In college, I was a part of a fellowship of Christian Athletes called God Squad.  One spring we were playing an intramural softball game against a social club composed of party-hardy jocks who knew they were about to beat us silly.  My friend Steve, nicknamed Cricket, a short stocky wrestler who had long blond hair and a ZZ Top beard, gathered us on the pitcher’s mound for a pre-game prayer.  He prayed loud enough so the jocks could hear.  The jocks smirked as if to say, “Self-righteous Christians!”  Cricket prayed for a good game, good sportsmanship, no injuries, and then added, “And most of all, God, we humbly pray…that we kick their asses!”  We erupted in laughter, as did the jocks, who – over time – felt especially loved by Cricket who showed us all how to carry love like children carry laughter.  Can we carry love like it’s laughter?  Because in the end, it’s always laughter: God’s preposterous love for all.

Finally, to bear the beams of love means to birth love.  I’ve not had any experience with this, but I’m told that giving birth is pretty difficult.  I’ve heard women say, they don’t so much give birth, as yield themselves to the birthing process.  The child within has a life of its own and will be birthed when it’s ready.  Mary birthed love when she said, “Let it be done to me according to your word.”

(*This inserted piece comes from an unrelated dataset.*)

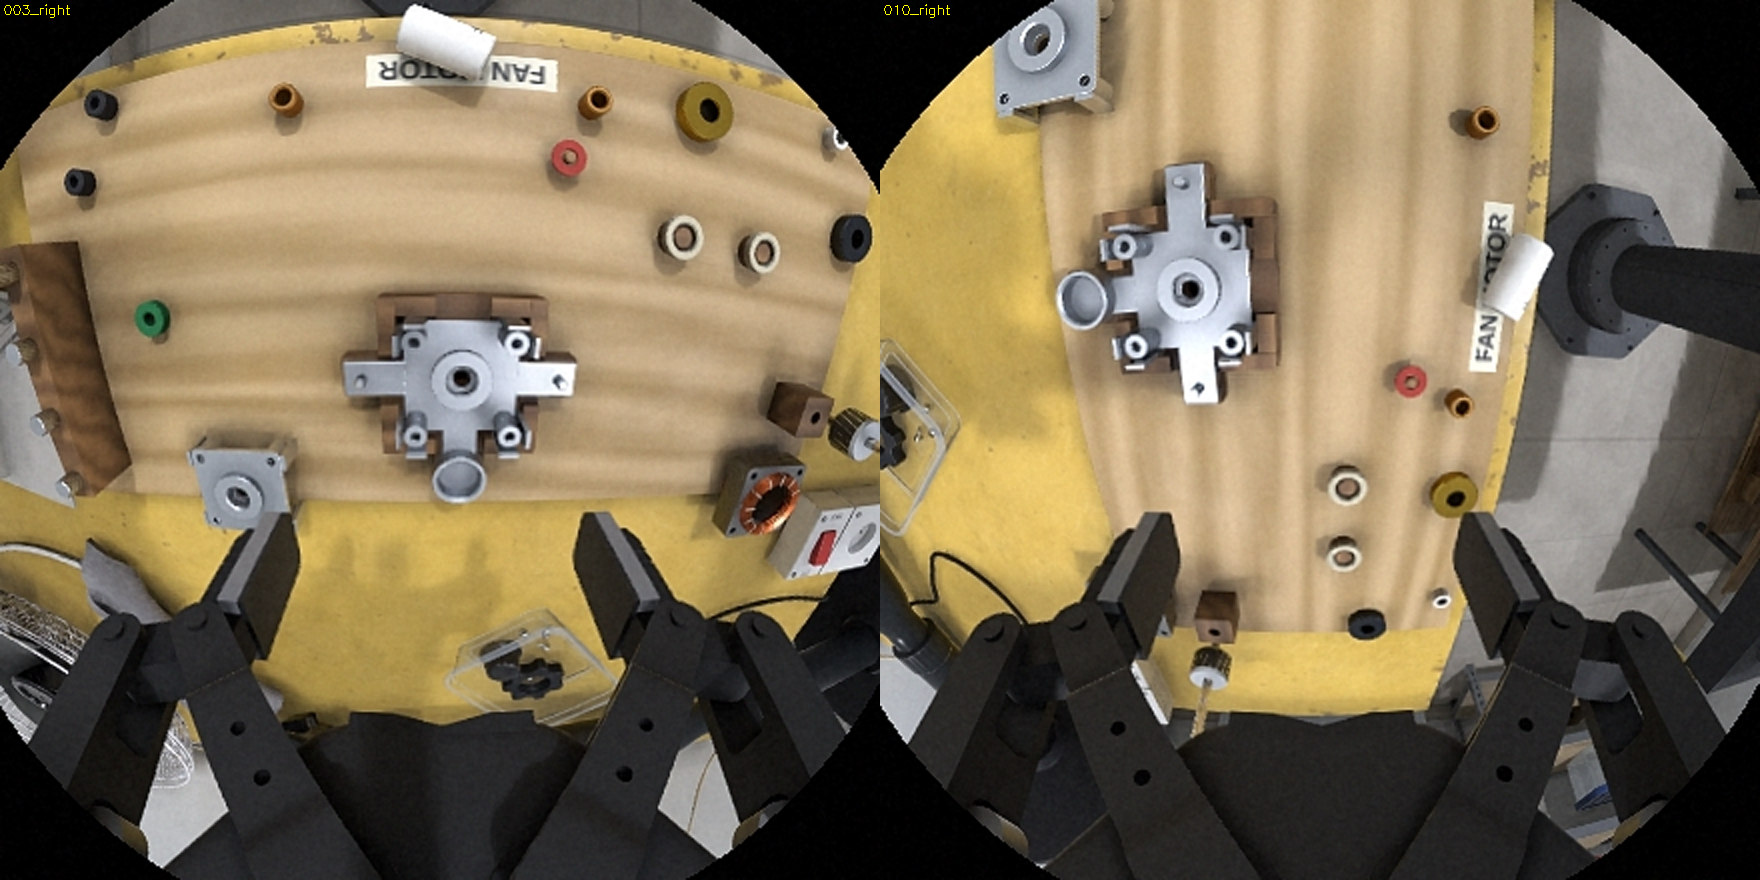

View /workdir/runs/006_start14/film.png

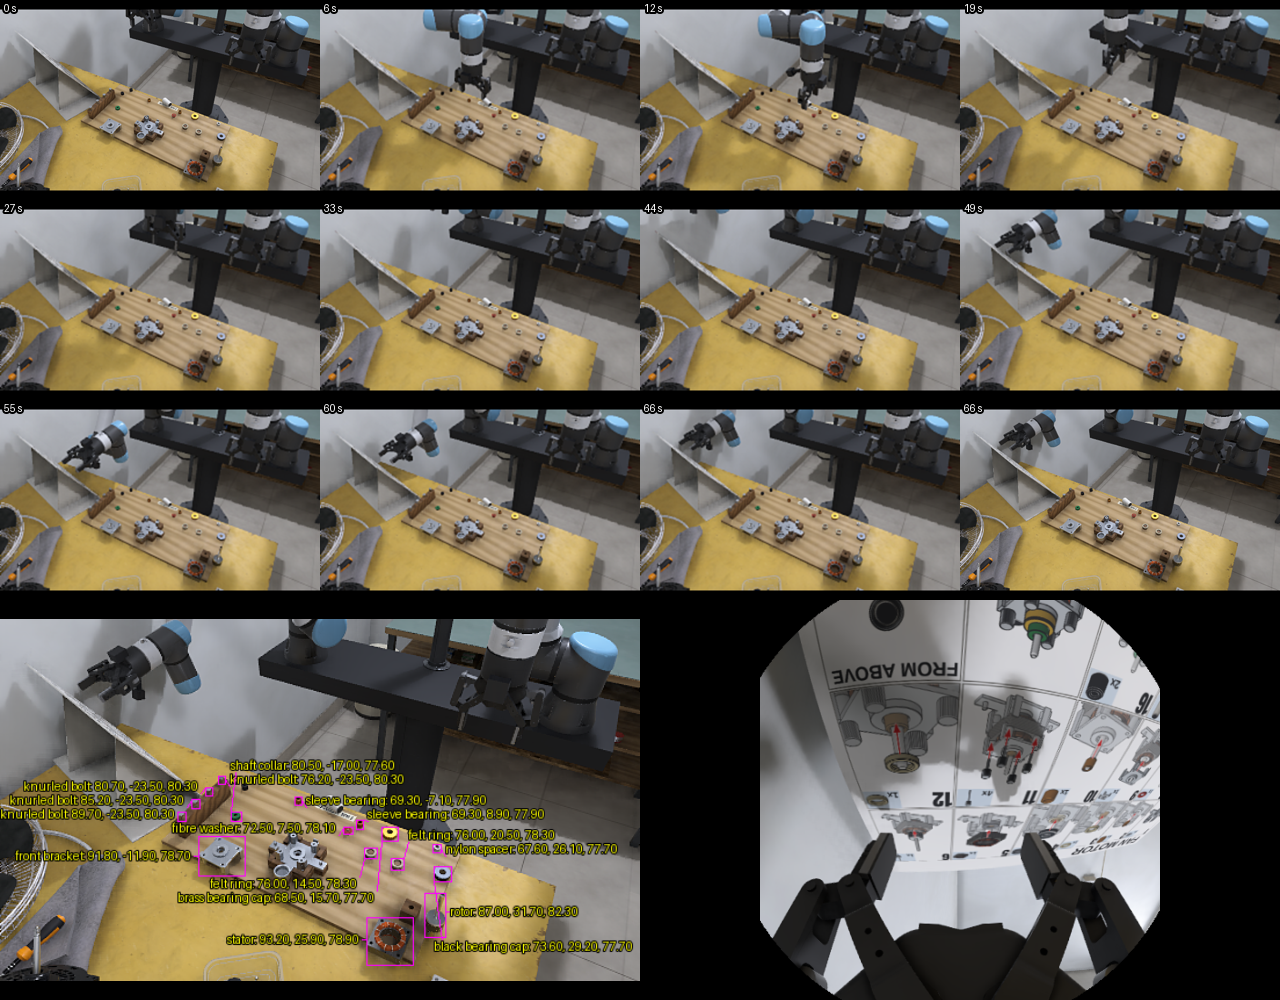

We are so achievement oriented.  We think we are in charge of birthing love!  Rather, we make ourselves available for Love to be born in us.  We receive Love.  Love is always a gift.  But we are so busy!  Or busy defending ourselves.  To bear the beams of Love, we must make room for Love to be birthed in us.

“And we are put on earth a little space, to bear the beams of love.”  The way we endure love, carry love, and birth love, is – initially, and then continually – to say “Yes,” to Love.

Believe, trust, faith, is simply a way of saying “Yes,” to the Love that Jesus endured, carried, and birthed.  What would happen if we gave Love a little room?  A little room right now?  Give Love room in your heart and mind.  Don’t force it.  Just clear some space within you for Love.  Say “Yes” to love.  What is it asking you to endure?  How does it want to be carried by you, in you?  What does it want to give birth to in you?  What do you notice when you say “yes” to love?  Amen.